FY18 challenging for Indian banks, NPAs to rise: Icra
Terming FY18 as a "challenging" year for Indian banking, domestic rating agency Icra today said newer segments like MSMEs and farmers are also reporting stress, and NPAs for listed banks will shoot up to 10.2 per cent by FY18-end.
It said the April-June period saw fresh slippages shooting up to a five-quarter high of Rs 1.15 lakh crore and estimated that the system will end FY18 with slippages of Rs 3 lakh crore.
On an annualised basis, the 6.3 per cent for Q1FY18 is higher than 6.2 per cent (annualised) for the preceding March quarter and the 5.5 per cent tracked in FY17, it said.
Apart from large corporates, trouble is also being reported from the micro, small and medium enterprises segment and the farm loans, which together contributed for half of the incremental NPAs, its group head Karthik Srinivasan told reporters over a conference call.
He said the MSMEs are facing trouble because of the transient impact of Goods and Services Tax implementation, while it is the weakening of the credit culture in the aftermath of waivers that is affecting the farm loans.
The gross NPAs for the 41 listed banks are likely to increase to Rs 8.8-9.0 trillion (9.9-10.2 per cent) by March 31, 2018 from the 9.5 per cent at the end of FY17.
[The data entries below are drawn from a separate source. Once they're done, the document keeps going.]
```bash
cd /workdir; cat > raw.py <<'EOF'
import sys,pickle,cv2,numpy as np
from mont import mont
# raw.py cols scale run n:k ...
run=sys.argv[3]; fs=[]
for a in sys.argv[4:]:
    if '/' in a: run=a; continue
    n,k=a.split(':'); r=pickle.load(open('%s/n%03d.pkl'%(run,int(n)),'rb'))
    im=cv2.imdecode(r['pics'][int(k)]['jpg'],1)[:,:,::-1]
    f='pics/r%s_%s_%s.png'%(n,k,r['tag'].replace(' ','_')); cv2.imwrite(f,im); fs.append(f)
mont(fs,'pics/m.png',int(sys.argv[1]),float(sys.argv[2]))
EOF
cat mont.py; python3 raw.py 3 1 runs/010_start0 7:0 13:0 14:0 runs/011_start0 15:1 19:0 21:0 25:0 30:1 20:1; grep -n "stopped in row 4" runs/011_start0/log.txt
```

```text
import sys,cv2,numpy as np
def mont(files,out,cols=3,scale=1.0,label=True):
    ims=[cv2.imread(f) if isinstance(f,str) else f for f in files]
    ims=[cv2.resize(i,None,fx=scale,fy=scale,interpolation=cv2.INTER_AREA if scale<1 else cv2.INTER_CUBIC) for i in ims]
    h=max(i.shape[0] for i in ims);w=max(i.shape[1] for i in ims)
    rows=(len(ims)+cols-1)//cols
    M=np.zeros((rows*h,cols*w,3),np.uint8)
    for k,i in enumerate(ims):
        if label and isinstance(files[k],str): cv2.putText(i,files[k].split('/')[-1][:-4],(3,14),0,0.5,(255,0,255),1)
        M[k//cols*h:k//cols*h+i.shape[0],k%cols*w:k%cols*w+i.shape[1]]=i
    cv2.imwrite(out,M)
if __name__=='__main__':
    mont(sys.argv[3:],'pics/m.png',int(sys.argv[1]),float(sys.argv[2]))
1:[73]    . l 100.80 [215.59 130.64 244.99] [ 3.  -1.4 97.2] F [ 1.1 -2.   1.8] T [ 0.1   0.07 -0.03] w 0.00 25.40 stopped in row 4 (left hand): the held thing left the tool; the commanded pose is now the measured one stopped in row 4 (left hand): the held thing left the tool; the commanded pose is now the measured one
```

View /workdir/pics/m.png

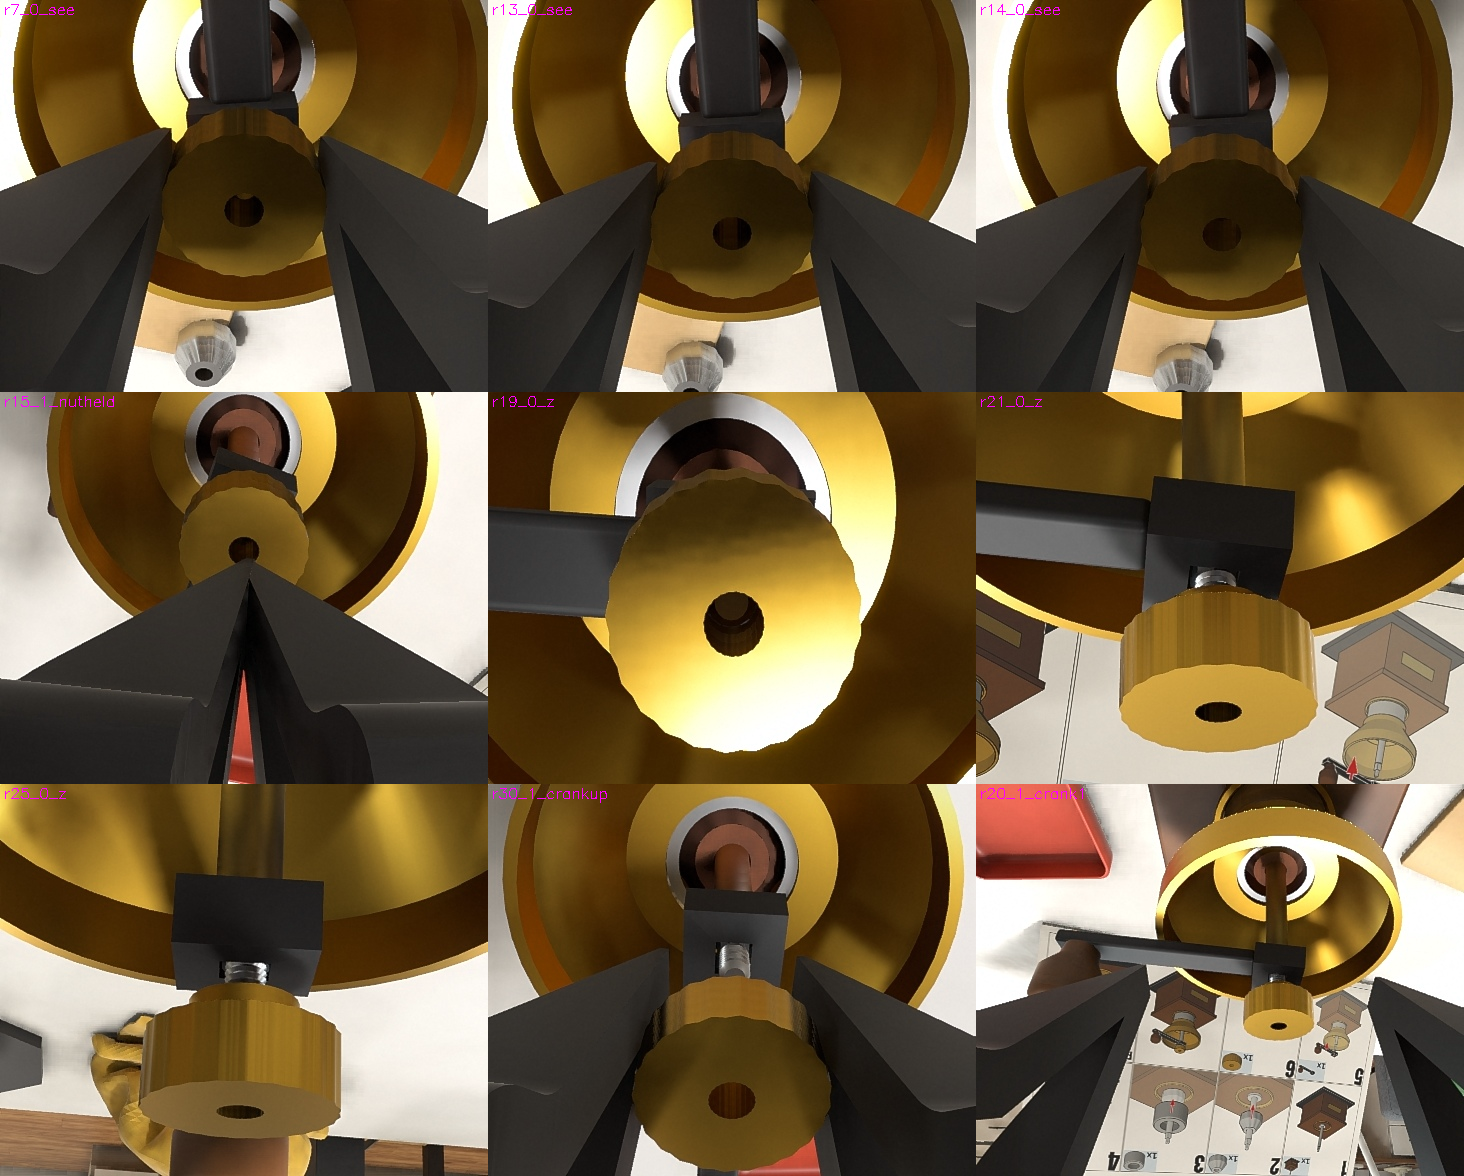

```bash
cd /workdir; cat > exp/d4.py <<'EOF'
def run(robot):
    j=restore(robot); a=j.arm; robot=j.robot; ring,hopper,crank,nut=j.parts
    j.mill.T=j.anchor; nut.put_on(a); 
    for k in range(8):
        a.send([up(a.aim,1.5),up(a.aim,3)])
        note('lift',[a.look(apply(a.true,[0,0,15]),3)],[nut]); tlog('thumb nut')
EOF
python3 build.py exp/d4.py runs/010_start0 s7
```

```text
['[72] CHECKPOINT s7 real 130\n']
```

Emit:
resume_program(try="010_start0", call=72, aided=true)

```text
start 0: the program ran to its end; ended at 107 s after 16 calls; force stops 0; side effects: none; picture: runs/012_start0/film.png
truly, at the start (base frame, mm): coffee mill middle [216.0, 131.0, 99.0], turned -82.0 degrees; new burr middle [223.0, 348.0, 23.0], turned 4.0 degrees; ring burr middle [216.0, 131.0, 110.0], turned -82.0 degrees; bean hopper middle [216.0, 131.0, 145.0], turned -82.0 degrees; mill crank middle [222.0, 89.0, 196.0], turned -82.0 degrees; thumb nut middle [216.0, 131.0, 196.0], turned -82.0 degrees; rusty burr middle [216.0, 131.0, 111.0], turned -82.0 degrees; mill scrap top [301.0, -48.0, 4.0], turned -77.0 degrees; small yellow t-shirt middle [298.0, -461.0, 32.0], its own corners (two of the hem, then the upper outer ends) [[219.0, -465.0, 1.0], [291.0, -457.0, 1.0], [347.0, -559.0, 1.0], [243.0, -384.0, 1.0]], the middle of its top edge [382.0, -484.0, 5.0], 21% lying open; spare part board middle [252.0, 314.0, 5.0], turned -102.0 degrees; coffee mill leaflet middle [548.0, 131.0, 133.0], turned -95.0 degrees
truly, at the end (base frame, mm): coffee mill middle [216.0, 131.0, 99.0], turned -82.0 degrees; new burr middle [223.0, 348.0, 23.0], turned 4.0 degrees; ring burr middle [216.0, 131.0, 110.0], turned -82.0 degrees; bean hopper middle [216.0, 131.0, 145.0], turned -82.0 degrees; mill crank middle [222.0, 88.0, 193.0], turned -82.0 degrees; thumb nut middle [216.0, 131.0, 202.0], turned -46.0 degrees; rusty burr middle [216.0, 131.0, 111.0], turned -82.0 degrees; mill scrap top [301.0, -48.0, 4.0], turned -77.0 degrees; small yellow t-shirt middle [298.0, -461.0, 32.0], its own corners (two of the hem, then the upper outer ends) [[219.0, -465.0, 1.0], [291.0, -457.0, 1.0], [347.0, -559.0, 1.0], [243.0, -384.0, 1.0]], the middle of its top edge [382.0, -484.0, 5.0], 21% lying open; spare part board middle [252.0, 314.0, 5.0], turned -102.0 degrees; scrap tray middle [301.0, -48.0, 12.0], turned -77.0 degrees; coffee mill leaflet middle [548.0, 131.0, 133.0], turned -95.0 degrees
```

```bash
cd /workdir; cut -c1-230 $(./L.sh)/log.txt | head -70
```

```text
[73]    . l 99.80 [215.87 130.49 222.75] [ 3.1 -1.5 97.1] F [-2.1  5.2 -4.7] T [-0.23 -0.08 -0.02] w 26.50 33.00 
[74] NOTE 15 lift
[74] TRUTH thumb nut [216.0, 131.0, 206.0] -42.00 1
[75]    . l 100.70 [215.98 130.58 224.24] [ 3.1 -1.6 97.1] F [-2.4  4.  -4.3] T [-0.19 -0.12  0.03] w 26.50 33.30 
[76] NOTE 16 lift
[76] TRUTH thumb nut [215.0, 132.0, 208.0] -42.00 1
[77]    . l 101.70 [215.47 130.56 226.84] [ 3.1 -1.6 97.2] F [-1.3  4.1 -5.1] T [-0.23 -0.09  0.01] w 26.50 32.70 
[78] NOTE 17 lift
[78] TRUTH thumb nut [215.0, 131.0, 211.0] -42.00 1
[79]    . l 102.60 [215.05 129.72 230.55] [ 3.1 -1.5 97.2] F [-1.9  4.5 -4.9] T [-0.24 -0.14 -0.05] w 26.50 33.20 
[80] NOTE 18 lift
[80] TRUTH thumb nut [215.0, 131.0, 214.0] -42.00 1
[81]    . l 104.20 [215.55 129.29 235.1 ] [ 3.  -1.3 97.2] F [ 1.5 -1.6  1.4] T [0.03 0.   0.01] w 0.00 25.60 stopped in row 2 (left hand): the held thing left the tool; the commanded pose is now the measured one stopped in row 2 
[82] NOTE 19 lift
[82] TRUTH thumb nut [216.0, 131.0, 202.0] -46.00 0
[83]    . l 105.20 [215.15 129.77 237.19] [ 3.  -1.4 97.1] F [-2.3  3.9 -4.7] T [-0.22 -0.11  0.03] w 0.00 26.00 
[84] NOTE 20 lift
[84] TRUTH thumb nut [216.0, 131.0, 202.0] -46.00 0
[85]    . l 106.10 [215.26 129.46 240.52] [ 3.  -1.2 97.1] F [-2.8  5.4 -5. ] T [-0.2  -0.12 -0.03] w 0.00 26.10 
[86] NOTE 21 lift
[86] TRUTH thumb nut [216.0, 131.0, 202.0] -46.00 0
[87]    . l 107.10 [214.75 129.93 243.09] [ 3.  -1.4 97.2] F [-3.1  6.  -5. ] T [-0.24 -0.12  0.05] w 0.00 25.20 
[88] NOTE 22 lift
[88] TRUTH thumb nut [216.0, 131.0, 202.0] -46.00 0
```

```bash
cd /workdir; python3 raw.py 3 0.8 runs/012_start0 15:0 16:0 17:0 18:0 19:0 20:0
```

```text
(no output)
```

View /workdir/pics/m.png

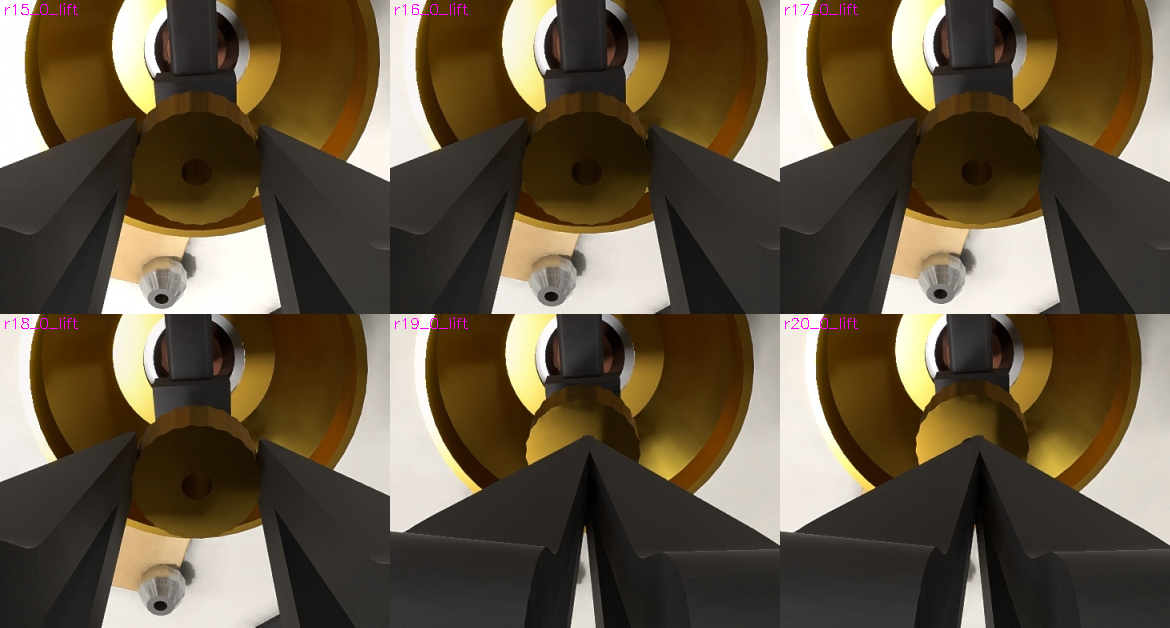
Because of the rising NPAs, the amount of provisions to be set aside as cover will also increase.
Banks are also writing-off loans at a faster clip (Rs 30,600 crore in Q1FY18 versus Rs 22,100 crore) in order to compress the GNPA figures, and recoveries and upgrades continue to be weak, it said.
Srinivasan warned that the money set aside for the accounts in the newer list of stressed assets cases to be filed under the bankruptcy code is low, especially for the state-run lenders, and will also impact profitability.
Credit growth is expected to be slower and will come between 7-8 per cent for FY18, it said.
All this will have an impact on the capital positions for the banks, it said, adding that over Rs 1.3 lakh crore in core equity capital will have to be raised by the Indian banks during the fiscal as they gear up for adhering with newer requirements under the Basel-III framework.
The agency warned that at least six state-run lenders are at the risk of undershooting the minimum capital buffers if the government does not recapitalise them.
On the additional tier-I instrument, the agency said the issuances will be lower in FY18 than in FY17, it said, pointing out instances of issues being abandoned recently by some weaker banks.
"We feel FY18 will be a challenging for banks and especially so for the public sector banks. There are pressures on asset quality, net interest incomes, profitability, provisions and capital requirements," he said.